Opstart Omgevingswet
“Een uitdaging die wij, net als veel overheidsorganisaties, ervaren is de opstart van de Omgevingswet. Door het uitstellen van de wet is het lastig om te beginnen met het volgen van trainingen omdat je niet zeker weet wanneer het begint. Milieu is een belangrijk onderdeel van de Omgevingswet. Tijdens het opstellen van projectplannen is het belangrijk dat dit onderdeel op de juiste manier verwerkt wordt. Gelukkig helpt de Omgevingsdienst ons daarbij”. De Omgevingswet zorgt ervoor dat er meer ruimte is voor maatwerk op lokaal niveau. Er wordt rekening gehouden met ontwikkelingen in een bepaald gebied. “Het is daarbij essentieel dat de juiste kennis op de juiste plekken wordt ingezet”.

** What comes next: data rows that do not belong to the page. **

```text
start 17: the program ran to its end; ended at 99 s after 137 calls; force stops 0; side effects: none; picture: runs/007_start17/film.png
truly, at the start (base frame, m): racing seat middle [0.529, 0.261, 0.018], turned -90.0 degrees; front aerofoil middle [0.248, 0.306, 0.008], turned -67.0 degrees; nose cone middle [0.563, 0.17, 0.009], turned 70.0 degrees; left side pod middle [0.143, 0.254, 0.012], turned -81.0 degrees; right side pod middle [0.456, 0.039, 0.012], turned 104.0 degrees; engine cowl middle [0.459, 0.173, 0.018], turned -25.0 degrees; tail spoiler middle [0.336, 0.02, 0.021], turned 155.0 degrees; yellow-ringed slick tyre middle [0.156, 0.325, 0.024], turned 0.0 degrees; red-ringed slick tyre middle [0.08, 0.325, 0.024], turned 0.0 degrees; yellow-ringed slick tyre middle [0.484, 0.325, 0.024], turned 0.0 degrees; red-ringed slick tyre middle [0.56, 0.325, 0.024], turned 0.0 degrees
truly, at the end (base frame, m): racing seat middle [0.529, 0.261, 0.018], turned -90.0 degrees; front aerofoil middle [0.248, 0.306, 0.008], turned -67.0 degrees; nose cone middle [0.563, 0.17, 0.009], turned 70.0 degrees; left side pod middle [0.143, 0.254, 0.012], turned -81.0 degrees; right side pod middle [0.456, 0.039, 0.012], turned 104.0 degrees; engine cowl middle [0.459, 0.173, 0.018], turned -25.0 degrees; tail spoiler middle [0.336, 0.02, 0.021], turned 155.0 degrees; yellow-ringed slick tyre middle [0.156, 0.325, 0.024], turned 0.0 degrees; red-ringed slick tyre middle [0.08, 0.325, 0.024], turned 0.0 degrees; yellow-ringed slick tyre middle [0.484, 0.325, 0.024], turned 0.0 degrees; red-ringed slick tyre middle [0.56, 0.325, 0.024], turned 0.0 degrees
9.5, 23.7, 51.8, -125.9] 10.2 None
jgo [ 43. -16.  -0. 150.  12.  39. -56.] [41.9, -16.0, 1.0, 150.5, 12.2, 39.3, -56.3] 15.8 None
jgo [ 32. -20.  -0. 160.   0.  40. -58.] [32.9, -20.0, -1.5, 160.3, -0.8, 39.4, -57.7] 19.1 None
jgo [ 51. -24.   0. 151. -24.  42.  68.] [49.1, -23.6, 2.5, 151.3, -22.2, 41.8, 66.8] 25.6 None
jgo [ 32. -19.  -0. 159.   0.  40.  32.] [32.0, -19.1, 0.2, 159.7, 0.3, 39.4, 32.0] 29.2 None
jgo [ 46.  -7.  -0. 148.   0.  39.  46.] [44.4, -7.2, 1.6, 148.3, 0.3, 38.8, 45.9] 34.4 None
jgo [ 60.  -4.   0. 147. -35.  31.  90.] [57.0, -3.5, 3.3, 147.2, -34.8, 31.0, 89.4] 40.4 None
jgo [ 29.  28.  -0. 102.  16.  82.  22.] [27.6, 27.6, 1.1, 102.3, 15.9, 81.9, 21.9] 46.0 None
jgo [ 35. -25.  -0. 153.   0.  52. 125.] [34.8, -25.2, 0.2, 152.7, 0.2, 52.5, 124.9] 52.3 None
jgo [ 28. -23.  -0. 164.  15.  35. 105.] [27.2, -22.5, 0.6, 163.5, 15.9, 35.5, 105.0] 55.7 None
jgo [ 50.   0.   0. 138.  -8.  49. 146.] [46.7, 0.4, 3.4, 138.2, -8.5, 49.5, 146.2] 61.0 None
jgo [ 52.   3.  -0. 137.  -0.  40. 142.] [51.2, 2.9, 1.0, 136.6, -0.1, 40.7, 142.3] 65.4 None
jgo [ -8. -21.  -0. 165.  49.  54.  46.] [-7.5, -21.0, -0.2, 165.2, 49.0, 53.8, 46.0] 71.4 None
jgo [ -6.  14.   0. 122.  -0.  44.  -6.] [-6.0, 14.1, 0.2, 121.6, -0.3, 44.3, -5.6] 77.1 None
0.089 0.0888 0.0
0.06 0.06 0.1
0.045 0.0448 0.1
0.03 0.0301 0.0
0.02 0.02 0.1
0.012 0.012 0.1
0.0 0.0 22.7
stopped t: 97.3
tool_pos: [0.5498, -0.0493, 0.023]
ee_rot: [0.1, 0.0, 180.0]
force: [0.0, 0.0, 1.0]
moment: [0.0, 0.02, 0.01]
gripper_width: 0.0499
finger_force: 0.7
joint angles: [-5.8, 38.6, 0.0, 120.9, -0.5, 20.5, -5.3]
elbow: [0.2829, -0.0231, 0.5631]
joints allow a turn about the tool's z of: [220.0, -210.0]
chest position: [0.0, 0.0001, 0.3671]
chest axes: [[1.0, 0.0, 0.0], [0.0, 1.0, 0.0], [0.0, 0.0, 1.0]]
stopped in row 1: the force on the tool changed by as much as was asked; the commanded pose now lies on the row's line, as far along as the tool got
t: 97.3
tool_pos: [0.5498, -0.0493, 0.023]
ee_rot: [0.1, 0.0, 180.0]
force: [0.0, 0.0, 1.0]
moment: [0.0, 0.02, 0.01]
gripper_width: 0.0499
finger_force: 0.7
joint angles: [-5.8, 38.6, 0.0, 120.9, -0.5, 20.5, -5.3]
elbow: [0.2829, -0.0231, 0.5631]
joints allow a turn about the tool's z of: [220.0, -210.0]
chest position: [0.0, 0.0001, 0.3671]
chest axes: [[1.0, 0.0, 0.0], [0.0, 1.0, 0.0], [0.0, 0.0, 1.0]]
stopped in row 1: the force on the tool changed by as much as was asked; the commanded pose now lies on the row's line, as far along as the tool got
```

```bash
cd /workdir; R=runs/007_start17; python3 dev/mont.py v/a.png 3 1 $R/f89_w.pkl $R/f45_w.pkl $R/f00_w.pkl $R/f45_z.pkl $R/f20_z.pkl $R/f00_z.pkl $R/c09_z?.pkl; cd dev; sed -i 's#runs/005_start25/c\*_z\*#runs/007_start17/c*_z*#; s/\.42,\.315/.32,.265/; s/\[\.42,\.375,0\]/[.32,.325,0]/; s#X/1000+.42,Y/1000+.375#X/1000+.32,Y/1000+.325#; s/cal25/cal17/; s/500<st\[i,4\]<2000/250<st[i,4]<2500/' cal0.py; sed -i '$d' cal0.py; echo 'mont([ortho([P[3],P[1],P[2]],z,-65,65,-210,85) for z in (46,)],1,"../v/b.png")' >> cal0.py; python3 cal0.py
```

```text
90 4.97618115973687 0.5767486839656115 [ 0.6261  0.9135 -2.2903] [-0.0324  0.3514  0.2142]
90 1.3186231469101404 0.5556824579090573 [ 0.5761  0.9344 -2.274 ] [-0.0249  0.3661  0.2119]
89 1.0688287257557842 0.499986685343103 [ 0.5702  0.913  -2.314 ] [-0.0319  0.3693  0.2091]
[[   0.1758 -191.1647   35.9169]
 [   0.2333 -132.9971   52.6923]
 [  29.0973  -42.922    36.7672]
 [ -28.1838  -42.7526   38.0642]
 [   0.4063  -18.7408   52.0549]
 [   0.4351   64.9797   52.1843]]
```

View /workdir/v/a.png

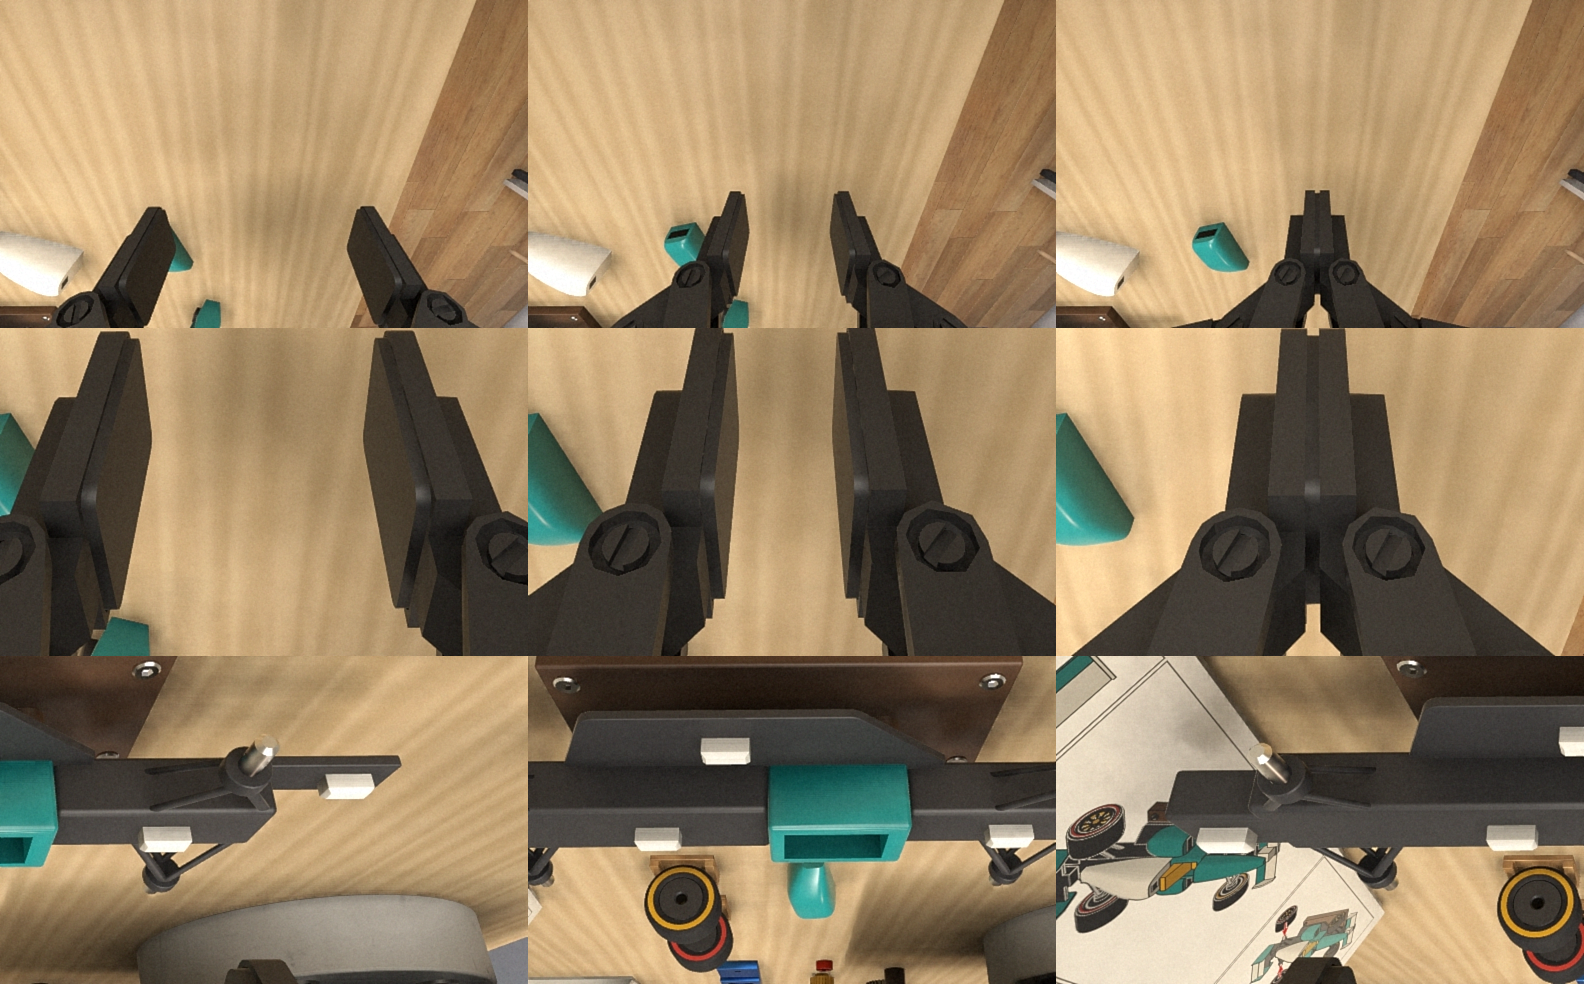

Snel schakelen is essentieel
Bij omgevingsklachten kunnen inwoners van de regio Deventer terecht op de website van de gemeente Deventer. Daar kunnen inwoners zelf een milieuklacht indienen. Een deel van de klachten die van toepassing is voor de Omgevingsdienst wordt aan de hand van een intern systeem direct doorgezet. Deze klachten kunnen zo direct opgepakt worden door de juiste partij. “Helaas komt het nog wel eens voor dat er een klacht binnenkomt bij de Omgevingsdienst die niet juist of onvolledig is ingevuld. Het kan dan zo zijn dat deze klacht door de gemeente Deventer opgepakt moet worden. Gelukkig zijn onze collega’s bij de Omgevingsdienst alert en zetten ze de klacht direct door naar ons. Zo kunnen we alsnog binnen afzienbare tijd handelen en de klacht verhelpen”.
Het Boost-project
Helaas kan niet altijd alles maar perfect verlopen tijdens een samenwerking. Zo liep de gemeente Deventer de afgelopen periode tegen een aantal punten aan. “Ieder jaar zitten we samen met de Omgevingsdienst en onze andere partners om de financiering, het budget en de werkzaamheden voor het volgende jaar te bespreken en vast te leggen. Voor het jaarlijkse overleg had een groot deel van de betrokkenen het gevoel dat de boot op bepaalde punten werd gemist. Toen dit vanuit verschillende kanten kenbaar werd gemaakt, zijn er vijf aparte deelprojecten opgestart. Deze projecten samen heten het Boost-project. Tijdens deze deelprojecten bekijken we gezamenlijk naar de punten die in toekomst nog beter kunnen. Zo werken we samen met onze partners om verschillende processen nog beter te stroomlijnen. Dit vind ik positief om te zien”.